Na aflição de Regina há um movimento pendular entre o desejo de livrar-se logo do problema e a necessidade de compreender aquelas crianças, de protegê-las de algum modo das durezas do mundo. Entram em jogo também suas próprias carências afetivas de mulher recém-separada e com um relacionamento difícil com a filha (Julia Bernat).

Mundo fragmentário

Resumindo assim, pode-se dar a impressão de um melodrama social corriqueiro, mas o filme não é nada disso. Sua força e sua originalidade estão no seu modo de construção, que preserva e exacerba o caráter fragmentário, truncado, incompleto do espaço físico, bem como da identidade dos personagens e das relações entre eles.

A paisagem urbana que o filme apresenta é de um grande canteiro de obras, com tapumes e guindastes obstruindo parte do quadro, sob o som de motores, serras e bate-estacas. A câmera é colocada no mais das vezes ao nível do olhar das crianças, o que torna tudo mais ameaçador e opressivo. O mundo é um lugar confuso e inóspito, sobretudo para esses pequenos personagens a quem todos olham com desconfiança ou indiferença, quando olham.

A relação tensa e instável entre a adulta Regina e o menino Ygor faz lembrar em alguns momentos Gloria (1980), de John Cassavetes, e sua mal disfarçada versão brasileira, Verônica (2008), de Mauricio Farias. Só que de Campo Grande o crime está ausente, bem como as armas e a violência explícita.

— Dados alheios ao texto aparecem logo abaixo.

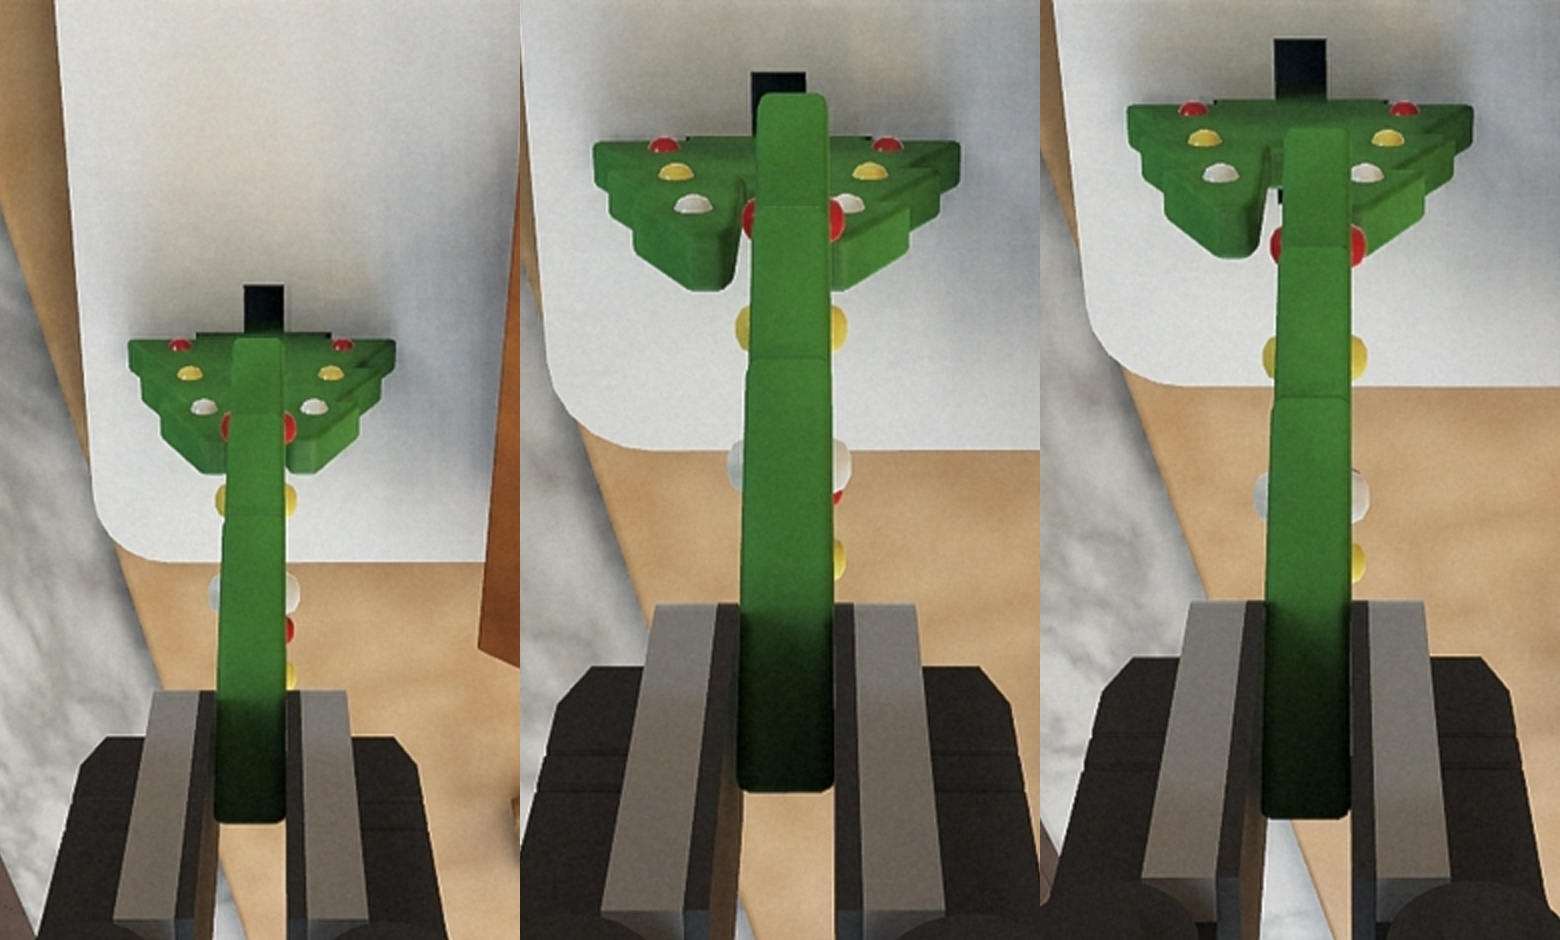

No filme de Sandra Kogut não há maniqueísmo, nem discurso sociológico, nem ênfase declaratória, nem resquício de pieguice. O olhar da diretora é ao mesmo tempo delicado e franco. Equilibra admiravelmente o registro documental, vívido e despojado (graças em grande parte à habilidade do diretor de fotografia Ivo Lopes Araújo), com a segurança narrativa que faz tudo aos poucos se esclarecer, mas de modo indireto, solicitando a participação ativa do espectador.

As coisas parecem se passar naturalmente diante de uma câmera invisível – não no sentido da invisibilidade “clássica”, em que a decupagem cria uma continuidade macia, sem tropeços, mas sim no de uma captação espontânea e provisória, que colhe os acontecimentos de modo parcial, quando já estão em curso (in media res, para dizer de um modo pernóstico). Não há descuido aqui: os enquadramentos são sempre os mais expressivos e ricos de informação. Mas há uma porosidade que permite que a cidade respire e pulse como os próprios personagens.

Atores mirins

Uma última palavra sobre o elenco. Se Sandra Kogut já demonstrara, em Mutum (2007), uma grande competência para dirigir crianças, aqui esse talento se mostra prodigioso: raras vezes se viu na tela um desempenho tão crível e pungente como o de Ygor e Rayane. Carla Ribas, que até agora teve poucas mas marcantes aparições no cinema (O outro lado da rua, A casa de Alice, O abismo prateado) oferece aqui sua mais tocante e corajosa atuação.

Por fim, cabe lembrar que o filme não estava programado para nenhuma das dez salas de cinema existentes no bairro de Campo Grande, quase todas ocupadas com blockbusters americanos, mas um movimento de moradores conseguiu que fosse exibido num shopping local. Agora outros bairros periféricos do Rio, sobretudo da zona norte, mobilizam-se para ver Campo Grande. Essa pressão para a ampliação do circuito de certa forma é um desdobramento do projeto político, ético e estético do filme, de abertura, inclusão, conhecimento e troca.

Cinema francês

O cinema francês realiza uma bem-vinda invasão das telas brasileiras. Até o próximo dia 22, a sétima edição do Festival Varilux exibe quinze filmes recentes e inéditos em cinquenta cidades do país. No Rio, uma das salas exibidoras é o Instituto Moreira Salles.

Entre os destaques estão Chocolate, de Roschdy Zem, em que Omar Sy (o astro de Intocáveise Samba) encarna o ex-escravo que se tornou o primeiro clown negro da França, no final do século 19; o drama de amor Meu rei, dirigido pela atriz Maïwenn, que deu a Emmanuelle Bercot o prêmio de atriz em Cannes; a animação Abril e o mundo extraordinário, de Christian Desmares e Franck Ekinci, ganhadora do festival de Annecy; e Um belo verão, de Catherine Corsini, história do romance entre duas jovens no início dos anos 1970.